LinkedIn's fingerprinting code, as the README explains, is found in fingerprint.js[2], which embeds a big JSON literal with the IDs of the extensions it probes for. (Sickeningly enough, this data starts about two-thirds of the way through the file* and isn't the culprit behind the bulk of its 2.15 MB size…)

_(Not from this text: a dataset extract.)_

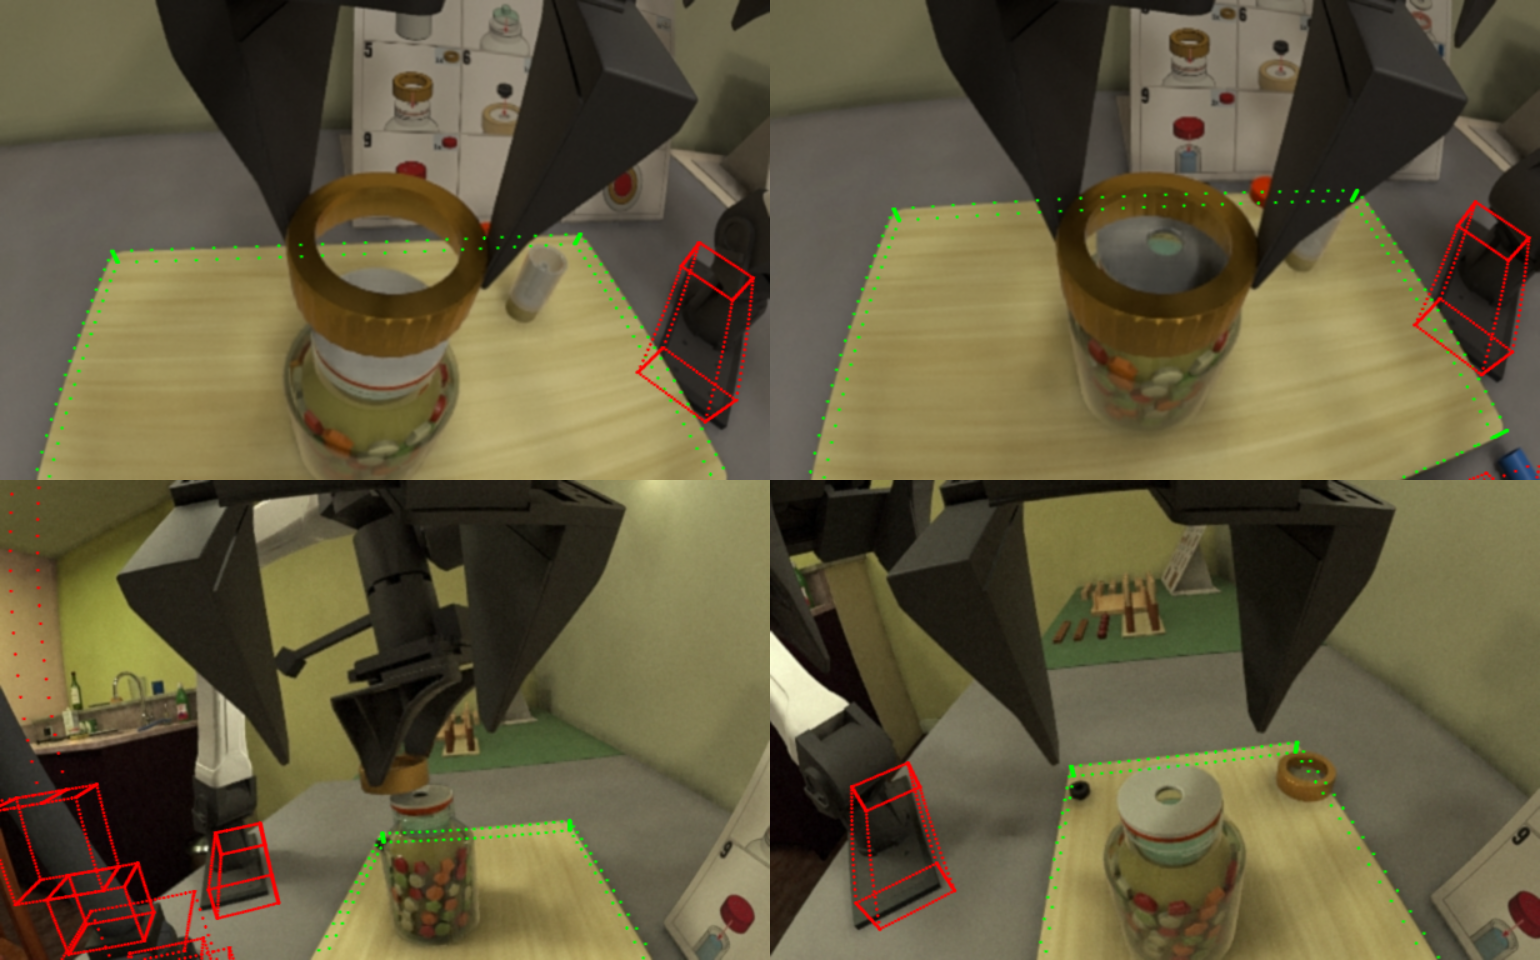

* On line 34394; the one starting:
const r = [{
id: "aacbpggdjcblgnmgjgpkpddliddineni",
file: "sidebar.html"
1. <https://github.com/mdp/linkedin-extension-fingerprinting/blo...>2. <https://github.com/mdp/linkedin-extension-fingerprinting/blo...>
hsbauauvhabzb2 hours ago
Wont someone think of poor little LinkedIn, a subsidiary of one of the largest data brokers in the world?
charcircuit2 hours ago
Why frame what you are trying to say like that? Businesses of all sizes deserve the ability to protect their businesses from abuse.
jmward012 hours ago
Do they respect my data? Why do they get to track me across sites when I clearly don't want them to but someone can't scrape their data when they don't want them to. Why should big companies get the pass but individuals not? They clearly consider internet traffic fair game and are invasive and abusive about it so it is not only fair to be invasive and abusive back, it is self defense at this point.
hsbauauvhabzban hour ago
They don’t need to track your web browser when they’re owned by Microsoft, because they track every action at a lower level.
missingdaysan hour ago
What lower level? Microsoft owns internet?
zelphirkaltan hour ago
The operating system. For example see the Windows 11 screenshot debacle/scandal.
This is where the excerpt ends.